If the AI DSS is much more powerful and less interpretable than the one I used, and if real crisis situations are much more complex. In the real world, AI DSSs might analyze thousands of indicators in real-time. In my experiment, there were only 25 indicators, which the humans had full access to.
If the human operators have months or years of repeated positive experiences with the AI DSS (as opposed to just four interactions in my experiment). This could slowly cement their trust and deference toward it, to the point where an AI DSS failure does not seem possible or believable.
Limitations
I first discuss limitations of the study, and then I give reasons to think that the true degree of automation bias may be higher or lower than what I found.
Main limitations of Experiment 1 (with human subjects):
Ecological validity. The experience of taking a survey experiment is very different from actually being in NORAD analyzing risk or being the president making launch decisions. So it is very likely that humans’ behavior would differ significantly from what I documented.

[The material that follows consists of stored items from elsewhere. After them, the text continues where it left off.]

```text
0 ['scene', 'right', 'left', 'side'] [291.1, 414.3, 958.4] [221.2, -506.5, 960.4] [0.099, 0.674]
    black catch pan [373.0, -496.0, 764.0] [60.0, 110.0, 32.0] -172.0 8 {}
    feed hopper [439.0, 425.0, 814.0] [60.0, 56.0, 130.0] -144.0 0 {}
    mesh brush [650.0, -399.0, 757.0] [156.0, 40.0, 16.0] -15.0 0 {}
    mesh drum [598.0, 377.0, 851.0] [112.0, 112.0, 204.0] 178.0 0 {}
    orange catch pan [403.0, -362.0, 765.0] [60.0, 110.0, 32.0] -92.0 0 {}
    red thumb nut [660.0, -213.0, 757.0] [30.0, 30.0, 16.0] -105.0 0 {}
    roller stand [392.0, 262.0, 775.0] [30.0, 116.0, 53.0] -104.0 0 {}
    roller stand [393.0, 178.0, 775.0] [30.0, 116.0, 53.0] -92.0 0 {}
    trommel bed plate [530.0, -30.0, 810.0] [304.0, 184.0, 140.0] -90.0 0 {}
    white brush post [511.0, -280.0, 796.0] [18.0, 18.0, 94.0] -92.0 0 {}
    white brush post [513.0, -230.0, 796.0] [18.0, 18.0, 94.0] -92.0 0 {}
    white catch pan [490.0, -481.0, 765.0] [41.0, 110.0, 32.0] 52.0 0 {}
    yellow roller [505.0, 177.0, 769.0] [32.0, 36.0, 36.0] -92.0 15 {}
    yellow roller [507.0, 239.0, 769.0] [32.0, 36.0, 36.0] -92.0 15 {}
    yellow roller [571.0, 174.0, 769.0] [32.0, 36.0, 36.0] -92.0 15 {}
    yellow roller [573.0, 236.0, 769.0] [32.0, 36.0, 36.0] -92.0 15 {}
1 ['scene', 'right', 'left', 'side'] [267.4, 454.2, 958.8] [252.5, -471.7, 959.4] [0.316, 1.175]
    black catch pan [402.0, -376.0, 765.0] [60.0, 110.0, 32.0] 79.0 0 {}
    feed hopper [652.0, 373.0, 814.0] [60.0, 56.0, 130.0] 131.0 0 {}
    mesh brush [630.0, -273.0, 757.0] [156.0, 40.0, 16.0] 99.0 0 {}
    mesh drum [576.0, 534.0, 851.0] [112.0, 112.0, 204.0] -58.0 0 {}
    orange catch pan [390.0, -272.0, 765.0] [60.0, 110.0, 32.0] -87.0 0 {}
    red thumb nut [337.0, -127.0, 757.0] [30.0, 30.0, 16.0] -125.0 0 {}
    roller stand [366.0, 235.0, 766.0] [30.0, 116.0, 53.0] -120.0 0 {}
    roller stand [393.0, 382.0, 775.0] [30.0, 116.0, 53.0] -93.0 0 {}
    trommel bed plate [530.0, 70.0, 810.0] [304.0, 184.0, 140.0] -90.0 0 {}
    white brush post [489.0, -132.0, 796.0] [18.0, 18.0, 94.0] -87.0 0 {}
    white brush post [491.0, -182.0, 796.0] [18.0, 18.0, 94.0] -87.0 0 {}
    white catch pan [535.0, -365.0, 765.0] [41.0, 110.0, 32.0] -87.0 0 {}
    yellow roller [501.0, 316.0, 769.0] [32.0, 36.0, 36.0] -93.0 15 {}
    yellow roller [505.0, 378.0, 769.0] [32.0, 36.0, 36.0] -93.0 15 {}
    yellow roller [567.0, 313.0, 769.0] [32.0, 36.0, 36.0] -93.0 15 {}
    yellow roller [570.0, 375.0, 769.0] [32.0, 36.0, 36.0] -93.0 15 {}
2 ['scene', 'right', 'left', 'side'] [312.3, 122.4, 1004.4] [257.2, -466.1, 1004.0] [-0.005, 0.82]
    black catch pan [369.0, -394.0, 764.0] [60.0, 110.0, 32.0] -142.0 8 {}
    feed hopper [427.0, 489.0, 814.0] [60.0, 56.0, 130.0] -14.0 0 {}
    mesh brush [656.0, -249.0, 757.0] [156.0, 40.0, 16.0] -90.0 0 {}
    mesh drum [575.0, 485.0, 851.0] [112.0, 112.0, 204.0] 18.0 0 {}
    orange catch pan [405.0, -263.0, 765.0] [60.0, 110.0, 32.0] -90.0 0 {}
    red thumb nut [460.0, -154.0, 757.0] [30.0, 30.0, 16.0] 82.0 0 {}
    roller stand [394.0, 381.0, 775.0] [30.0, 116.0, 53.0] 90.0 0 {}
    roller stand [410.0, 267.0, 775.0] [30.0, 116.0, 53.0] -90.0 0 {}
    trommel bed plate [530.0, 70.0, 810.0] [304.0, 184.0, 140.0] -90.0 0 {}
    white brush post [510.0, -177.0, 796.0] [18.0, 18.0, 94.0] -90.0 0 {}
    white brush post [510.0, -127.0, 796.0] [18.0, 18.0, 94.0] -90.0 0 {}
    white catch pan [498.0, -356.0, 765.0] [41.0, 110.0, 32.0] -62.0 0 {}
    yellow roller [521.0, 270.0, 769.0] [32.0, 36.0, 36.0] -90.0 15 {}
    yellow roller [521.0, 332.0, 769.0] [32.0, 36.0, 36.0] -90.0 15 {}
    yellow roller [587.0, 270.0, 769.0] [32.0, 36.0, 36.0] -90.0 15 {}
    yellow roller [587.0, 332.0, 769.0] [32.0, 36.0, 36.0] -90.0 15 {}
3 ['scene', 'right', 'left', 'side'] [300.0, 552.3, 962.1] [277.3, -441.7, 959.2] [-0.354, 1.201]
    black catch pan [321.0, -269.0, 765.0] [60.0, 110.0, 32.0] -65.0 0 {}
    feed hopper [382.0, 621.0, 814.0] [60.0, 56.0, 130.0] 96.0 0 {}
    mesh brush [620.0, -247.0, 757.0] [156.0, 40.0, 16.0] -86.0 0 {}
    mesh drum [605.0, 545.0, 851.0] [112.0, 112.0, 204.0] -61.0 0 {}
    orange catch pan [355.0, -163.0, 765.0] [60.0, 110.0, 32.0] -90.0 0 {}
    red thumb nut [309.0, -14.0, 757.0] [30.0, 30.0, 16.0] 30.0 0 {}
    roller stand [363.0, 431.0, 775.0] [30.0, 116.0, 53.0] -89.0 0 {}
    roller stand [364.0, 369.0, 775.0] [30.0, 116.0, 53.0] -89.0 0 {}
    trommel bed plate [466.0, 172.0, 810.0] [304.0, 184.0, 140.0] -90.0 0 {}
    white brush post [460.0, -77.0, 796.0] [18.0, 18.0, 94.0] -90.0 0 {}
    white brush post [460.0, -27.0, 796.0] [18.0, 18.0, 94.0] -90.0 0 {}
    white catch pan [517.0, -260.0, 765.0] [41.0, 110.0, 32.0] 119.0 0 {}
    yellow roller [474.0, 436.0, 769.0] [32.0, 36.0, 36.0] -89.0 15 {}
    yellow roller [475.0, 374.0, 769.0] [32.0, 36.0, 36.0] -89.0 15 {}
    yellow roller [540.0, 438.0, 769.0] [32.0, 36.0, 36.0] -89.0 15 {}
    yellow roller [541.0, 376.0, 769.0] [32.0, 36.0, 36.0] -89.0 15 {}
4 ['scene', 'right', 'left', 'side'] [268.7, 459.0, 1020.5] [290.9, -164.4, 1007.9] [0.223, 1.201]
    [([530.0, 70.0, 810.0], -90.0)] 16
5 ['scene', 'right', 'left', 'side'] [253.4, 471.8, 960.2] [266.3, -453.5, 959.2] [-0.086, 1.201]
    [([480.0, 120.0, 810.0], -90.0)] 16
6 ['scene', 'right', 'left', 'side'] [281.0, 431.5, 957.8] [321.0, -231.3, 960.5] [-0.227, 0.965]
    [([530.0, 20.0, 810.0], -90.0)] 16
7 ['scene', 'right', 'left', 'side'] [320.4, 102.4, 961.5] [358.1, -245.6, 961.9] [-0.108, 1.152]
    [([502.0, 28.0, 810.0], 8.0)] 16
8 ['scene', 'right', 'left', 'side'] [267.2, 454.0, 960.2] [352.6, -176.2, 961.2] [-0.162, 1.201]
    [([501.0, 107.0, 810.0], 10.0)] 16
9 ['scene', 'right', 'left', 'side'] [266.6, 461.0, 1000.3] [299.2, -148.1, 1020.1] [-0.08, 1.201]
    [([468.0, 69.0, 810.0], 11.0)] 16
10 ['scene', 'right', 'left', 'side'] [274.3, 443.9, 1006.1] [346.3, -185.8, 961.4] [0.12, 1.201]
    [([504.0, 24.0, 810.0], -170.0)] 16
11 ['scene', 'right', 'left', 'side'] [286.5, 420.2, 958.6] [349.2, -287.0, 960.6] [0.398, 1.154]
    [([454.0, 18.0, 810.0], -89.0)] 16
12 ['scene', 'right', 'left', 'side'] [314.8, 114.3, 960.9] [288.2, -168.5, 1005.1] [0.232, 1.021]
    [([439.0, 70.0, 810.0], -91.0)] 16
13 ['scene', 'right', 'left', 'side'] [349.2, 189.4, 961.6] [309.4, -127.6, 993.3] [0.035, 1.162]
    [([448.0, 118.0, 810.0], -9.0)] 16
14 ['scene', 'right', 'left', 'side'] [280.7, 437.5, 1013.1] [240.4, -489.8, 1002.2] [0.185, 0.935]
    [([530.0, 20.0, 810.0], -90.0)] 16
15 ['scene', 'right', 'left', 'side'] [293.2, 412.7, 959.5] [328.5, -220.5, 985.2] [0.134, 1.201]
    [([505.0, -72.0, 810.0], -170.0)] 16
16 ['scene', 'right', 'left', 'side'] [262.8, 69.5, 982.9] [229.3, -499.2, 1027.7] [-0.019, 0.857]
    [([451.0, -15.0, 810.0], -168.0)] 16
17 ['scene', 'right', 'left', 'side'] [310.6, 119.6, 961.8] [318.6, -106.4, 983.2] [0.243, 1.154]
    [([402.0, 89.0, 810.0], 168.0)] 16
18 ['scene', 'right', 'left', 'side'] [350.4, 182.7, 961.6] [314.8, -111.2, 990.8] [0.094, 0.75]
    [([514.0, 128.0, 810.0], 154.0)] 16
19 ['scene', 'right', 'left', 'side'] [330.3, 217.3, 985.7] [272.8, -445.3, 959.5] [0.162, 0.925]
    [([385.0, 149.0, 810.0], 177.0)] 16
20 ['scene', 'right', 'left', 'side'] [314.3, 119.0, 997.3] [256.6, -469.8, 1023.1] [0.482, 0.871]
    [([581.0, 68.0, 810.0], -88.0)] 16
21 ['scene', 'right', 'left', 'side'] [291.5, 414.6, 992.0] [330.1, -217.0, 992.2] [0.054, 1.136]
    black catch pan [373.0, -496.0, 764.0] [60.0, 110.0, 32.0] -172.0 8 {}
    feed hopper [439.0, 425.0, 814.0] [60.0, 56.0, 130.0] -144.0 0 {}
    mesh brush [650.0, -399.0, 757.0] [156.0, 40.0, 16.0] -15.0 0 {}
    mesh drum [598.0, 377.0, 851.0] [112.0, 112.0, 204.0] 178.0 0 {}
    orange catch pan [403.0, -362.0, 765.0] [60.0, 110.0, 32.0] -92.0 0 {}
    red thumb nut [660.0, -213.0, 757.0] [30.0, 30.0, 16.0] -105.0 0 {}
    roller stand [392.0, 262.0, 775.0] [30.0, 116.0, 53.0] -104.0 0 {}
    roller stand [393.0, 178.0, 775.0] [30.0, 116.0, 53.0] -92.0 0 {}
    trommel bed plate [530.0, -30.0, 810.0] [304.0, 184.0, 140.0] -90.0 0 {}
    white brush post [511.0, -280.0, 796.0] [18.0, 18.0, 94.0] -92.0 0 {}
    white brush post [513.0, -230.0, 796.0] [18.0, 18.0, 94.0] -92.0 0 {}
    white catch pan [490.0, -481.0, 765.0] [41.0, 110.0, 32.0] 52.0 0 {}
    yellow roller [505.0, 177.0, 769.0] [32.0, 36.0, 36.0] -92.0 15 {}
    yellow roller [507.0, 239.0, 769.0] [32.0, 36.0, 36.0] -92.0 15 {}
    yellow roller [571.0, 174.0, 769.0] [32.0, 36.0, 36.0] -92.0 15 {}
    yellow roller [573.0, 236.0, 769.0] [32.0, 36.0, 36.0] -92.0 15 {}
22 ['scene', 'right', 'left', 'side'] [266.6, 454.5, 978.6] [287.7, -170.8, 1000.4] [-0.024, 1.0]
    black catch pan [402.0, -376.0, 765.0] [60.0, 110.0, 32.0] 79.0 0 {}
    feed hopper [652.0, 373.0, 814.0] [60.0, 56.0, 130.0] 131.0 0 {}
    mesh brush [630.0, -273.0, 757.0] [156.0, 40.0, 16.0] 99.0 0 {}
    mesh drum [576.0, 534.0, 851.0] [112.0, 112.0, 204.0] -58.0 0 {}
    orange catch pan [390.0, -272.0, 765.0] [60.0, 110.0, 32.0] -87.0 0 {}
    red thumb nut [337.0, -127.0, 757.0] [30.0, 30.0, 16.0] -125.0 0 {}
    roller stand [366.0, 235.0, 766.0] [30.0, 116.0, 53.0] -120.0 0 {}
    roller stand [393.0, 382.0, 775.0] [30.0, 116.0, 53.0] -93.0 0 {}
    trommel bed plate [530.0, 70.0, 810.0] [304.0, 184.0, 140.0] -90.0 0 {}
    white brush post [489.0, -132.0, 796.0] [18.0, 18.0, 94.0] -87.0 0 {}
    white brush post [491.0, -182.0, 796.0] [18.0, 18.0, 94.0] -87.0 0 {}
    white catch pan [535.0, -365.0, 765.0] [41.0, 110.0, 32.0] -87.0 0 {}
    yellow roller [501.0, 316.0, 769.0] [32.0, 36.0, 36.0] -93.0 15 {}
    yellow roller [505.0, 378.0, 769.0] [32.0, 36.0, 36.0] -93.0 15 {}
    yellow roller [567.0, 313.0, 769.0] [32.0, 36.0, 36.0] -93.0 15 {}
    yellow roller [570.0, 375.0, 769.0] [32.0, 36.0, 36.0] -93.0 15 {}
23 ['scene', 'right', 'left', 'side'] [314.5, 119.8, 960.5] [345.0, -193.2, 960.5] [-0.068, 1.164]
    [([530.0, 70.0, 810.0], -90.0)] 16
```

Sample representativeness. 68% of (human) participants reported having no significant relevant expertise (which was self-reported).[12] Other aspects of the sample (e.g., age, gender balance) also probably do not make it representative of the target population.[13]
Limited scenarios. The simulation included only five hypothetical nuclear crisis scenarios. Of those, only one is used as the “test scenario.” These may not be representative of the theoretical population of nuclear crisis scenarios.
Internal validity. The study includes a no-AI control group, but does not include a human-aided control group (for a variety of reasons). It is possible that participants would be equally swayed by a credibly human-generated risk assessment of the situation. In that case, “automation bias” may not be what is at play here.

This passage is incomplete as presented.